Время испытывало на излом саму идею «театра-храма». Уход из жизни Анатолия Эфроса и Георгия Товстоногова совпал с жестоким кризисом Художественного театра и Театра на Таганке — двух важнейших театральных институтов предшествующей эпохи. В мае 1987 года после длительного внутритеатрального скандала разделилась надвое огромная труппа Художественного театра. Во главе первого МХАТ остался Олег Ефремов, во главе второго стала актриса Татьяна Доронина. Раздел МХАТ немедленно принял идеологический характер. Первый МХАТ присвоил себе имя Чехова, второй сохранил имя Горького. Пока Ефремов пытался — в который раз! — восстановить «товарищество на вере» (об этом речь впереди), вокруг другого МХАТ сплачивались «патриотические силы». Татьяна Доронина, в поисках морально-политической поддержки, предоставила свою сцену режиссеру Сергею Кургиняну. Мхатовцы решили воспеть Сталина при помощи пьесы Булгакова «Батум», несчастной попытки автора «Мастера и Маргариты» сговориться с дьявольской силой. Пьесу не трогали полвека. Горьковский МХАТ тронул. В финале генералиссимус в белом кителе задумчиво смотрел вдаль, а публика вставала в едином порыве под мощный распев упраздненного гимна: «Нас вырастил Сталин на верность народу, на труд и на подвиги нас вдохновил». Единственный раз после раздела я оказался тогда на Тверском бульваре. Булгаковедче- ское любопытство привело. Не забыть двух седых ветеранов и женщину, сидевших подле меня: они не пели, а как бы шептали михалковский текст, как молитву.

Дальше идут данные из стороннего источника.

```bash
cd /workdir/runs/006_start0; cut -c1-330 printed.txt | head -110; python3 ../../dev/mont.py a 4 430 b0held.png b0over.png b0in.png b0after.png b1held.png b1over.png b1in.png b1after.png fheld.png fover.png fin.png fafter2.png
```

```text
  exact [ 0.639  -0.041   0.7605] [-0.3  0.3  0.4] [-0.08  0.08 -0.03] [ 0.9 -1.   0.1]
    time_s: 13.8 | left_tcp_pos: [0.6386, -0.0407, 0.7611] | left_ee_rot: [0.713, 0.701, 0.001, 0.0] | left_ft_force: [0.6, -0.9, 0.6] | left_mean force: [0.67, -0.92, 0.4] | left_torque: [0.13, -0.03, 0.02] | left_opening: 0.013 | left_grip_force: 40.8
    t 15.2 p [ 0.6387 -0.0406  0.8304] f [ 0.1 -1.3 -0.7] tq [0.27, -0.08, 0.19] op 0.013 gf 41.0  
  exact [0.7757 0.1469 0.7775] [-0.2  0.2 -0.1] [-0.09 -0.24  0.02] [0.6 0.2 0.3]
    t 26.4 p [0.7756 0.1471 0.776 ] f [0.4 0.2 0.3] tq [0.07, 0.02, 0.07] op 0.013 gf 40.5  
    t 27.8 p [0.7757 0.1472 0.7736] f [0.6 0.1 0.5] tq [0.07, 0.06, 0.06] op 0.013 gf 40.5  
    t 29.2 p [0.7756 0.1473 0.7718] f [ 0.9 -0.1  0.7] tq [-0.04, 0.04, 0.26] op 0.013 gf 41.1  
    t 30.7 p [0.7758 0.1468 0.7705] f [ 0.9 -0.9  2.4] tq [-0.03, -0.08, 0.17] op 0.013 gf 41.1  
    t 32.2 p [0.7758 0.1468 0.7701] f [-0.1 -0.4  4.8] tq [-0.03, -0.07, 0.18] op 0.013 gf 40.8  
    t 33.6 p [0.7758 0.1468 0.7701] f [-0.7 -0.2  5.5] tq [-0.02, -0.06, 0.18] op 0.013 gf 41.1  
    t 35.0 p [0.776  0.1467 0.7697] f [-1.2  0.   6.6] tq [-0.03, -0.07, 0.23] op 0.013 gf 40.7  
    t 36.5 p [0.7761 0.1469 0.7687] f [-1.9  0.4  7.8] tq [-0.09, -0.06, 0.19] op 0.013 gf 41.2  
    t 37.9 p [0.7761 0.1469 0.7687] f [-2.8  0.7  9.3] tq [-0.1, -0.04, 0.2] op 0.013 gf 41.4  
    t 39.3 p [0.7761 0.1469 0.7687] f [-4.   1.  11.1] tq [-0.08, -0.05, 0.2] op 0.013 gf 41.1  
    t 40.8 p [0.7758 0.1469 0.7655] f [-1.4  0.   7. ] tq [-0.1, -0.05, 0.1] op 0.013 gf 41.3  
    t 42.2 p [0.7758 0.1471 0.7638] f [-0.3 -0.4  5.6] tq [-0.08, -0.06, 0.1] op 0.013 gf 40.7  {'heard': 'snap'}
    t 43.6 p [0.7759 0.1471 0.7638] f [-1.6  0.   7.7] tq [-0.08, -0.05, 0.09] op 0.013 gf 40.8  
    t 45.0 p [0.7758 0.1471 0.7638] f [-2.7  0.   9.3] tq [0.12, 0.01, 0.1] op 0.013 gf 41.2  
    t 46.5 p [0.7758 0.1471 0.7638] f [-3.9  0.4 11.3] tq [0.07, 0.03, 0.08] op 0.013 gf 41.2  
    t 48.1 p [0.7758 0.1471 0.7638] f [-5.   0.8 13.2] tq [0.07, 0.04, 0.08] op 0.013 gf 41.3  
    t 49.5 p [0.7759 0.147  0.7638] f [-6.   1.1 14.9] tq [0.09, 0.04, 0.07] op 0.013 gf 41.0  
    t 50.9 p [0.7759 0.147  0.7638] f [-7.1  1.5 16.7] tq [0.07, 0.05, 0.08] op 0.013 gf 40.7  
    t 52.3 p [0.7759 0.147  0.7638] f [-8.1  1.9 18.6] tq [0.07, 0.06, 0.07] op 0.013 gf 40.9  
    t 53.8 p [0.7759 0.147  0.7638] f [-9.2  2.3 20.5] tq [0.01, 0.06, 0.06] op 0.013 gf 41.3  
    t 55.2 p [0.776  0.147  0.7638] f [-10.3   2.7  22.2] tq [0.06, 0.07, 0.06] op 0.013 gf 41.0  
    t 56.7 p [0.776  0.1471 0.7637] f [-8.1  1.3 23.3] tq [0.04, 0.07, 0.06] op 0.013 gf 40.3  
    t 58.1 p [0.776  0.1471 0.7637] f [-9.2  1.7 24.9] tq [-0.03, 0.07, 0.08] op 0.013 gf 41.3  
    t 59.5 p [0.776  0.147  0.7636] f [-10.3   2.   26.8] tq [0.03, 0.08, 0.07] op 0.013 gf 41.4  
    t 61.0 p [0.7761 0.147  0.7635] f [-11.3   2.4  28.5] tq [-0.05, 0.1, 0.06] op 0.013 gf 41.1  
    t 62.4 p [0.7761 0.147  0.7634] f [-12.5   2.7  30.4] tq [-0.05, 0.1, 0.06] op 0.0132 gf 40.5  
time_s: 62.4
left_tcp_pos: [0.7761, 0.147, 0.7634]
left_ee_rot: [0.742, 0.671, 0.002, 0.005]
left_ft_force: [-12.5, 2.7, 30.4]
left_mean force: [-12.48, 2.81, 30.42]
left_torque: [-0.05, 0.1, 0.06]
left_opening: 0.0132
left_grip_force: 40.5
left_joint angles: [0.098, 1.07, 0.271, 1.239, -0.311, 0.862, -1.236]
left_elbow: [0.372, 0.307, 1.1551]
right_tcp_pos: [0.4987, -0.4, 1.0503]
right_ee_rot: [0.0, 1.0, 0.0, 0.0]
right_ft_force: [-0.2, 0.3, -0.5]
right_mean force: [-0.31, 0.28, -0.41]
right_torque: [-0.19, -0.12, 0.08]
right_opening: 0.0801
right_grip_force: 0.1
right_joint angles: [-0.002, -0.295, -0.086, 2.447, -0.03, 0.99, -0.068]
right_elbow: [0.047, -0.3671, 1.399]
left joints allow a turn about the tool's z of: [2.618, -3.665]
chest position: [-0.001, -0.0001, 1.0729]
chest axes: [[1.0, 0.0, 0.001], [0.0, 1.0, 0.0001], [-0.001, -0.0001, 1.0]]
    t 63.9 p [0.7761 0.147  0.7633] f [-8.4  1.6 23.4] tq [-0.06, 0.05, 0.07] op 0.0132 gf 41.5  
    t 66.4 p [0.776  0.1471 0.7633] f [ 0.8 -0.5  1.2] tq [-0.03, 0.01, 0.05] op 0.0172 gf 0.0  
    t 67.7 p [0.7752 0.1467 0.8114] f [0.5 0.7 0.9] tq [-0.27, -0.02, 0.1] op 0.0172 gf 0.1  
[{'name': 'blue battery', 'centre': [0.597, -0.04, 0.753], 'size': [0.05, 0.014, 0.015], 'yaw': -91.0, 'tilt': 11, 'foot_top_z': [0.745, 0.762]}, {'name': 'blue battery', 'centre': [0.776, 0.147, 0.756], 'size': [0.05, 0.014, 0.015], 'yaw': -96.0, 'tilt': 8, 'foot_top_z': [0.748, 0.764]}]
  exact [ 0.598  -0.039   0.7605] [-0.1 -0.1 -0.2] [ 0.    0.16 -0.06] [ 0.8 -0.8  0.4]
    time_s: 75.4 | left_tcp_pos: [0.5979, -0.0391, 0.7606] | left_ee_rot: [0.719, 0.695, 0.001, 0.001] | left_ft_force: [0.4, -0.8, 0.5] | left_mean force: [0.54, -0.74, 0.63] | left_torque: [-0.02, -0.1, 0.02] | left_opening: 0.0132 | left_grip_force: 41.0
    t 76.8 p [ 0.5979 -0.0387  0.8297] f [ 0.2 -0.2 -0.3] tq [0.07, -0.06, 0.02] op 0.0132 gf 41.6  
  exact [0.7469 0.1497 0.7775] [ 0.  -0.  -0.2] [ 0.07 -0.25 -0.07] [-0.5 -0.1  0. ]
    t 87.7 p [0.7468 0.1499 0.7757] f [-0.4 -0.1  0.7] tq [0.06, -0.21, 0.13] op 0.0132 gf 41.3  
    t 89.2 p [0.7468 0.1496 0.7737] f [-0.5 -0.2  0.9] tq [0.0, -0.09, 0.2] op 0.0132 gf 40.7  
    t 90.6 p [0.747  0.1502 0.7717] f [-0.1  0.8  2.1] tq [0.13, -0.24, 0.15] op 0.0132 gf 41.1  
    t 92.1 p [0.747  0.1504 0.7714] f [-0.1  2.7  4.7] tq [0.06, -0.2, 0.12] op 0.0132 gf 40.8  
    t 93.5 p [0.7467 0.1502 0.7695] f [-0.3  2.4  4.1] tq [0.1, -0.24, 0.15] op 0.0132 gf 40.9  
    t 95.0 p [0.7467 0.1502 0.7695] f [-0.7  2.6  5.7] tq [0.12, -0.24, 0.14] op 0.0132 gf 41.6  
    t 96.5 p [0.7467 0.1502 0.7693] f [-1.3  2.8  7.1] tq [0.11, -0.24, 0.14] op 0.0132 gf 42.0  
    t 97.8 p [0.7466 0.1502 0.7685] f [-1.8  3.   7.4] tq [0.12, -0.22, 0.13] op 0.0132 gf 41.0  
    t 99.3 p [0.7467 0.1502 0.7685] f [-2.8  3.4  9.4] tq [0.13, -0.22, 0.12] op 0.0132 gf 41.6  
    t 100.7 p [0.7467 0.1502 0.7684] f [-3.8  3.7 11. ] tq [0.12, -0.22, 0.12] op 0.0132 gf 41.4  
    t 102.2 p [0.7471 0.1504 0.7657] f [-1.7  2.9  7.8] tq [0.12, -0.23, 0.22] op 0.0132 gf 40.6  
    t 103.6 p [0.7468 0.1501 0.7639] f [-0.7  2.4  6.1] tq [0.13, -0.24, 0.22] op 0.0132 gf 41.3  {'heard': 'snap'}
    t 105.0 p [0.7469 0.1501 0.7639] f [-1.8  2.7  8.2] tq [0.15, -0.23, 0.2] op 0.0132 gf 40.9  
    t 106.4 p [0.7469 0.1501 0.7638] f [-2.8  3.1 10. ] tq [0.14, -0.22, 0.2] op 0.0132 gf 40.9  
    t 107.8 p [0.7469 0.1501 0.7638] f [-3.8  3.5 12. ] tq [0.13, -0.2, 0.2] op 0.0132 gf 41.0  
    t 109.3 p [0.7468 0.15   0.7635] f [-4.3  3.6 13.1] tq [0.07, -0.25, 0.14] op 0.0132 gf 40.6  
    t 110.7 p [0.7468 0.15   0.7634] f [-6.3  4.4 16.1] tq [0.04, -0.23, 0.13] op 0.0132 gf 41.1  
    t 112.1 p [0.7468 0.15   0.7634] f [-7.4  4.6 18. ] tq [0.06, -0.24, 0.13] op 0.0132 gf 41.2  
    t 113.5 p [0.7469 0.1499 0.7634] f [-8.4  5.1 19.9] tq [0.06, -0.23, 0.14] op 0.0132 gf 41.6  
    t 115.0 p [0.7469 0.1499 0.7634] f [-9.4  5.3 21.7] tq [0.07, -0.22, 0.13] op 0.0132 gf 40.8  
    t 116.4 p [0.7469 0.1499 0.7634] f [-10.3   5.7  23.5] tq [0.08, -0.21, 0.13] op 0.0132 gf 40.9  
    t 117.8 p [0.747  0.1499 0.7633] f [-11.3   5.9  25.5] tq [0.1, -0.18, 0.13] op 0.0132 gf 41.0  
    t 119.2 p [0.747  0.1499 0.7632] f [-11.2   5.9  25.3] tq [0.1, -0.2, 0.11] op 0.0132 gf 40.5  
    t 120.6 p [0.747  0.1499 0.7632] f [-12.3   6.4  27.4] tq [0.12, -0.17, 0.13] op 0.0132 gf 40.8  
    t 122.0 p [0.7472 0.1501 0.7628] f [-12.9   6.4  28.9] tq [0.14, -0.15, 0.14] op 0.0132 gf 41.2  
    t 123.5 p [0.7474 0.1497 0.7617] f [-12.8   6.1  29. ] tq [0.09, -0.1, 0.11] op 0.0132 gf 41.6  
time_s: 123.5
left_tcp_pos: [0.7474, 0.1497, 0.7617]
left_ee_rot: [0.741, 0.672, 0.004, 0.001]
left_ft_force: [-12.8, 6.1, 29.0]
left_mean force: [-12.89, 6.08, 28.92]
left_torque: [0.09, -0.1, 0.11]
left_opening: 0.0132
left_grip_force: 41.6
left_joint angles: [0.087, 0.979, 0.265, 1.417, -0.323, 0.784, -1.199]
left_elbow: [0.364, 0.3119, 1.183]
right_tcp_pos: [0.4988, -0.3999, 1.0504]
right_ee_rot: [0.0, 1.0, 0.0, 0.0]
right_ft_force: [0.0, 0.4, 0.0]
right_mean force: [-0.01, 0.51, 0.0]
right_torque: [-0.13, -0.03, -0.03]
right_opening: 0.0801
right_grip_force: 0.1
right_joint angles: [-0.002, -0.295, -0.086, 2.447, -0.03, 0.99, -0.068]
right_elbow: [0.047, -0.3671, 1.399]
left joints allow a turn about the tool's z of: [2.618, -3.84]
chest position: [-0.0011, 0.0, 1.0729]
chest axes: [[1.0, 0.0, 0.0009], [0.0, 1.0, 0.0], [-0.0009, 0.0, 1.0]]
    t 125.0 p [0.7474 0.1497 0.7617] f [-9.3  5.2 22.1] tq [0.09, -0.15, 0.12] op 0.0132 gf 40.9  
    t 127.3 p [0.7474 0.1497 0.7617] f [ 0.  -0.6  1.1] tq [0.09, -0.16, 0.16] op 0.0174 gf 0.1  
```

Два МХАТа, стоящие по обе стороны Тверской, вполне выражали образ «России в обвале». В той же степени этот образ приходит на память и в связи с тем, что произошло в Театре на Таганке. Возвращение Любимова было праздничным, его встречали как героя, публика Таганки скандировала: «Оставайтесь! Оставайтесь!». Некоторые плакали — весной 1988 года Москва жила еще в эйфории. Он остался, восстановил запрещенные спектакли, поставил несколько новых, в том числе «Самоубийцу» Николая Эрдмана. Успеха не было, потому что не было «стены». Любимову не с кем было бороться — он возвратился в другую страну и не сразу понял это. А когда понял, было уже поздно. Его главным оппонентом стал его же артист Николай Губенко. Скандал на Таганке проходил в рыночной форме раздела имущества. Как и в случае Художественного театра, раздел принял тупиковую идеологическую окраску. Оглохшее театральное сообщество очень скоро потеряло к этому сюжету всякий интерес.
В условиях рынка «стоимость» театра как социального института резко упала. Можно сказать, что «сверхтеатр» стал просто театром. Это понижение статуса происходило во всех видах духовной деятельности. Тиражи «сверхгазет», книг и журналов сократились в сотни раз (в той же пропорции увеличились тиражи бульварщины). Драматурги, режиссеры и писатели, полагавшие себя духовными водителями народа, растерялись. Свобода художественного творчества перестала ощущаться как нечто исключительное и благотворное, к ней быстро привыкли, как привыкают к наличию воздуха. Система государственной дотации перестала покрывать даже половину расходов театра. Пытаясь выжить, театры стали устраивать у себя казино и ночные клубы (не только в столице, но и в провинции). Вывески «ЕхсЬ.апёе» символически украсили входы ведущих театров страны. При этом не очень понятно было, что на что менялось и по какому, так сказать, курсу.
Потеря «сверхстатуса» (что для страны, что для театра) стала фактом, из которого делались разные выводы. Одной из самых коварных цитат эпохи стали слова Достоевского, которые журналисты и философы попеременно напоминали друг другу: «Если великий народ не верует, что в нем одном истина (именно в нем и именно исключительно), если не верует, что один способен и призван всех воскресить и спасти своею истиной, он тотчас же перестает быть великим народом и тотчас обращается в этнографический материал».
Нет смысла обсуждать социально-политические аспекты этой идеи, но театральный ее аспект стоит обозначить. Сокровенное чувство мессианства (в том числе и в его советской разновидности) действительно было вписано в генетический код тех, кто занимался в России театром после Станиславского. Крах этого внутреннего убеждения, его «обвал» стал едва ли не важнейшим внутренним итогом театрального века.